結局僕はご馳走にあずかることにした。少し酸味が舌に乗るのは、収穫が早かったのか。それでも甘くて柔らかい果肉を堪能する。ゴンタはそんな僕の膝の上に乗っかって、僕が返したもう一つを咀嚼している。背を撫でてやると、口を動かしながら目を細めるという器用な姿を見せてくれた。
その晩、僕は夢を見た。風景が判然としないぼやけた視界の中で、小さな女の子の姿を見た。黒いおかっぱ頭で、ニコニコと笑顔をたたえた姿は、素直に可愛らしかった。どうしてかはわからないけど、僕はそれがゴンタだと思った。

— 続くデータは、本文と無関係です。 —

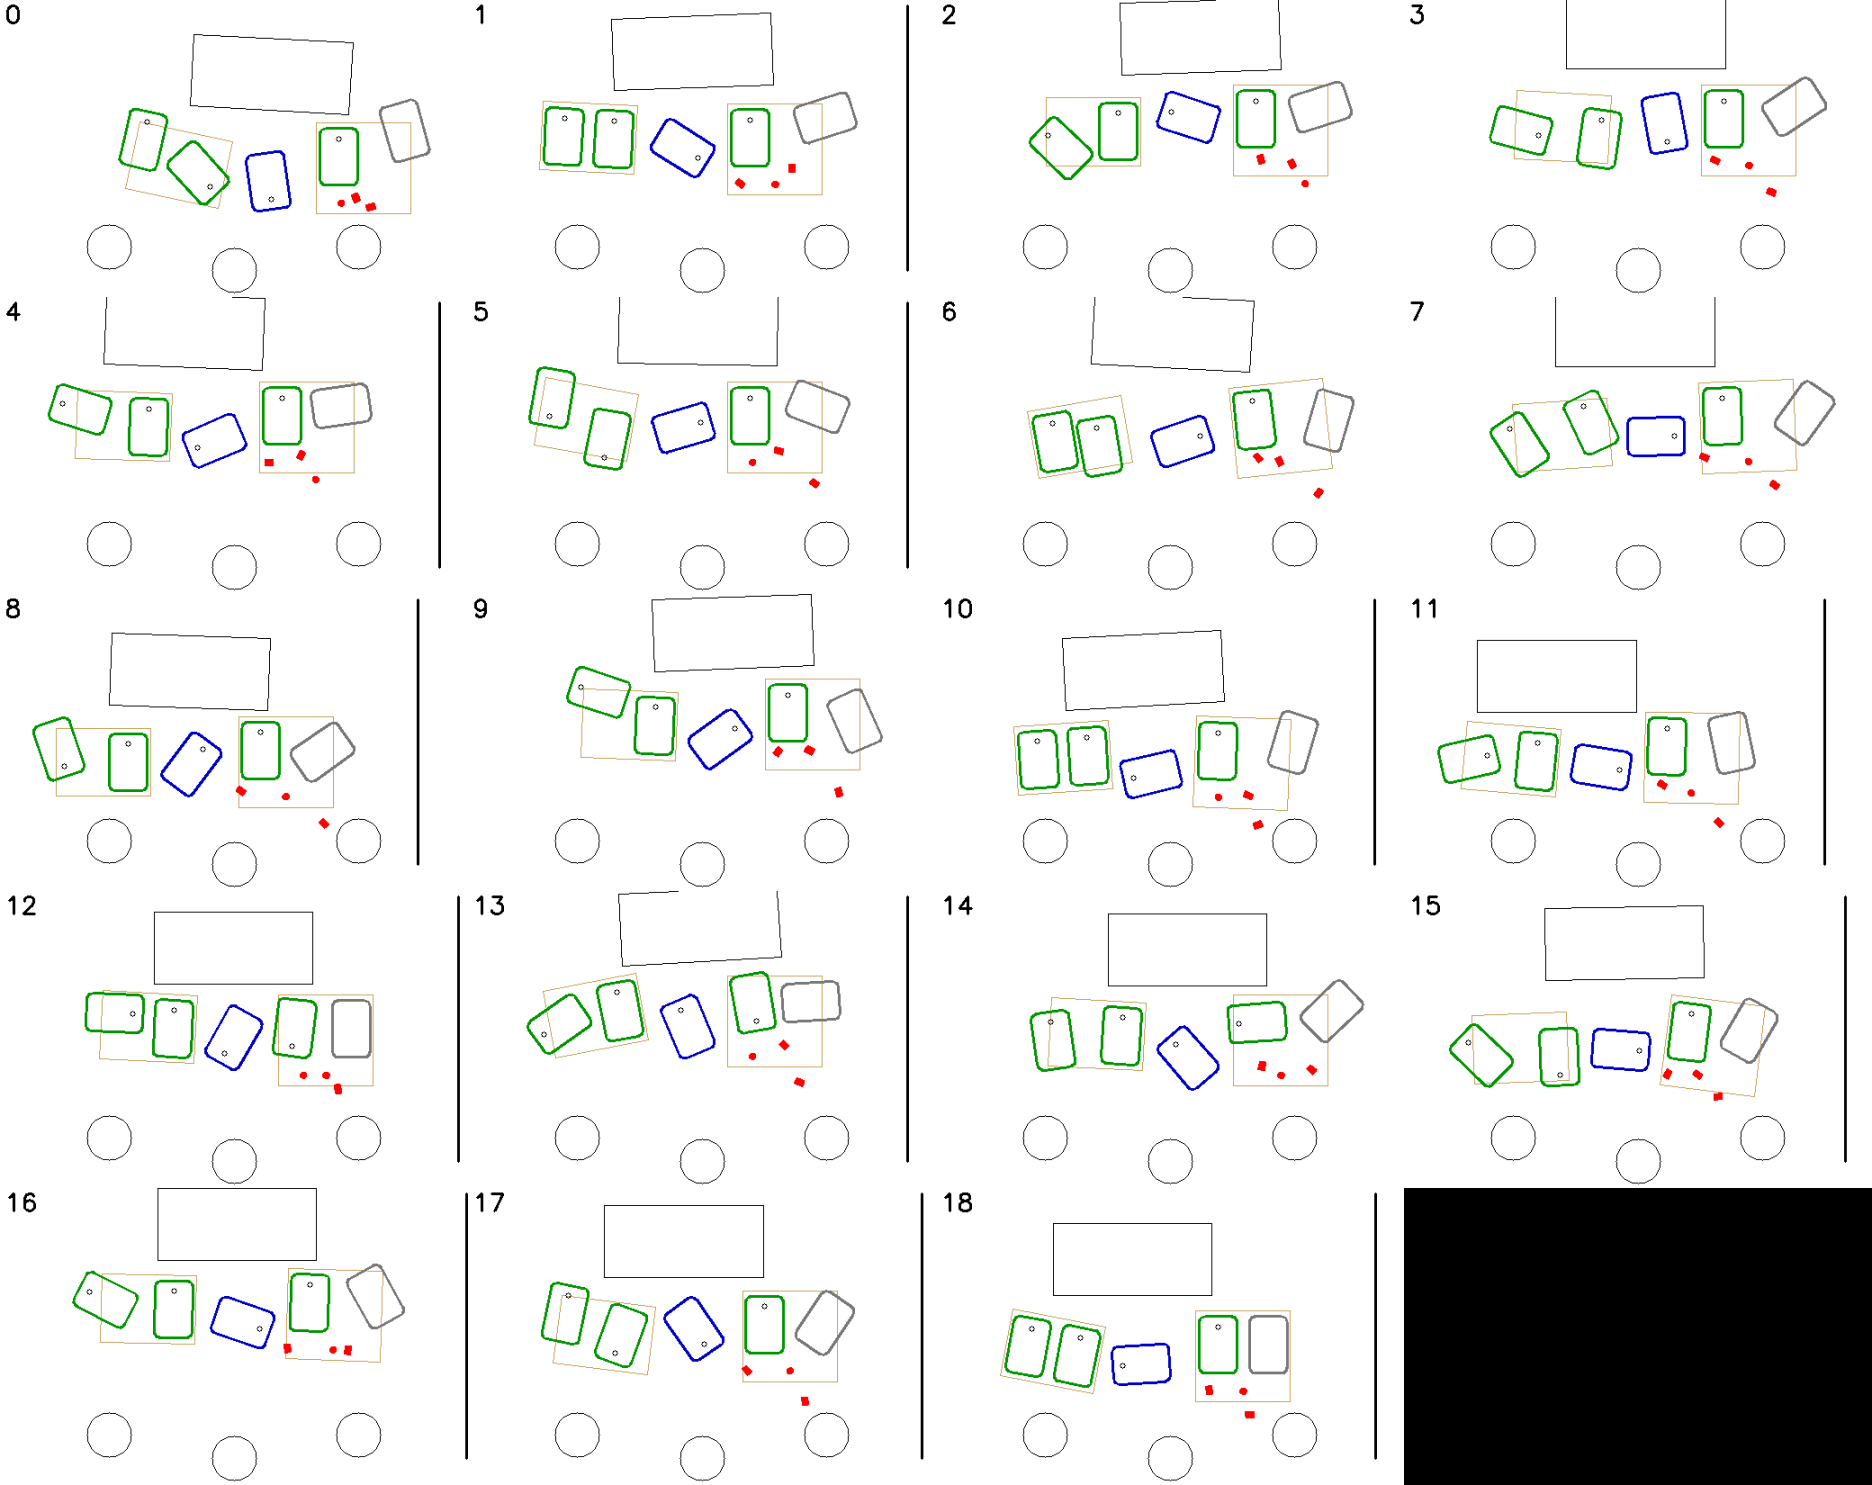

少女はしばらくそうして僕を見つめていたが、やがてペコリと一礼して、背を向けた。僕は咄嗟に手を伸ばしたんだと思う。はたと目が覚めた時には、ほんの少しの温もりと、ゴンタの毛並みの感触が右手に残っていた。そして隣で寝ていたはずのゴンタは居なかった。顔を巡らすと、蚊帳の端が少し捲れ上がっている。不思議と衝撃も寂しさもなかった。賢いゴンタは、明日かえる予定だった僕に、少し早くお別れをしてくれた。
「……ゴンタ、お前メスだったんだな」
そんな益体のないことを呟く。未だ感触の残る右手を天にかざしてみると、手首に輪っかに編まれたゴンタの毛が嵌っていた。下手くそなミサンガ。ちゃんと細工して、来年会った時に見せてやろう。そんなことを思った。